1,978 lbs. Bisulphite of soda at 1d. ... £8 4s. 10d.
195 lbs. Zinc dust at 23s. per cwt. ... £2 0s. 1d.
30 lbs. Fuller's earth ... £0 1s. 0d.
Lime ... not given
[TOTAL] £76 5s. 11d.

Percentages of fofal cost:
Indigo ... 86'84
Bisulphite soda ... 10'62
Zinc dust ... 2'63
Fuller's earth ... nil.
Lime ... not given
... 100'09

Cloth dyed with above material, 3,420 lbs. Cost per lb., 5¾ d.

The materials required to reduce the indigo cost 13,25 per cent. of the whole.

(Wool and swatches of cloth were then dyed with the hydrosulphite vat.)

Extracts of Indigo (Indigo Carmine).

These are sulphuric acid derivatives of indigo obtained by dissolving indigo in strong, or even fuming, sulphuric acid. The extract having a purple colour, contains chiefly sulpho purpuric acid, C10H10N2O2,SO3, the blue extract contains sulph indigotic acid, C8H5NO,SO3. The production of these two varieties depends upon the strength of the acid used, and the temperature and time of contact.

The acid, or "sour extract," may be made by gradually adding 1 lb. of well-powdered indigo to 12 lbs. of the strongest commercial sulphuric acid, stirring well during the addition. The mixture is then kept for two days at a temperature of about 140°Fah. A little of the mixture dropped into water should completely dissolve. The mixture is poured into water, and is then ready for use. The best qualities of indigo and the refined article should be used in these preparations.

The sweet extract is made by neutralizing an acid extract with carbonate of soda and chalk, adding also salt. The sulphopurpuric and sulphindigotic acids form soda salts, which are insoluble in solutions of alkaline salts; the colouring matter can therefore be precipitated, filtered off, and washed. The following process gives a good sweet extract: — Add gradually 9 lbs. of the strongest sulphuric acid to 1 lb. of the finest quality of indigo finely ground and sifted, stirring well all the time; set aside for a week at from 60° to 70° Fah.; then add a solution of 10 lbs. of common salt and 15 lbs. of soda crystals; then ½ lb. of powdered chalk may be added, and the whole well stirred up and thrown upon a filter, and washed with a solution of salt till the washings run through colourless.

The purple extract is made by using one-third as much acid and leaving them in contact only a short time.

These dyes require no mordant for wool; they dye best in an acid bath, and the addition of sulphate of soda is found to be beneficial in clearing the liquid and producing evenness of shade.
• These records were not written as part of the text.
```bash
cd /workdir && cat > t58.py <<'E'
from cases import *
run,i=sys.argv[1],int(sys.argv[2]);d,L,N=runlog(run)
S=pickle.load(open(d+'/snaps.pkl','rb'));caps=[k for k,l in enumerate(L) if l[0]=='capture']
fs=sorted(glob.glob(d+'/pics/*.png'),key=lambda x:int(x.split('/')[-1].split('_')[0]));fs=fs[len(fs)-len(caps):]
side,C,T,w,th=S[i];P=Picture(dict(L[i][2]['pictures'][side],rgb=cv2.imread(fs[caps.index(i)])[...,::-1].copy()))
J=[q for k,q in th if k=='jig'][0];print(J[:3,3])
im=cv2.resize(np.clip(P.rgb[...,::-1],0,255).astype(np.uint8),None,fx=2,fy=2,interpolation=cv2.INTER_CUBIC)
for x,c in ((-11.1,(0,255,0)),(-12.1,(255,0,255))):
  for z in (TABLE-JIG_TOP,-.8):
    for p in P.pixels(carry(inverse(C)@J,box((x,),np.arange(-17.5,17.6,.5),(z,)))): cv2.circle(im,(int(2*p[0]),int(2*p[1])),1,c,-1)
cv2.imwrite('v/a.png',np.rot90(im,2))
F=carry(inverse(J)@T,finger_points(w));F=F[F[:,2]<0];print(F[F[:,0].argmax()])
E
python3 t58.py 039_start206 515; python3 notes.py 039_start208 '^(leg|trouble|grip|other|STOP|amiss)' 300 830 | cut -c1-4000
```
They are not used as self colours on woollen goods, but enter largely into the composite colours of goods which do not require to be scoured afterwards.

They are not, therefore, fast colours, and cannot be compared with indigo colours dyed by vat processes, which possess a degree of permanence which has long given them a deserved popularity, as they remain unaffected alike by heat and cold, sunshine and rain, acid and alkali.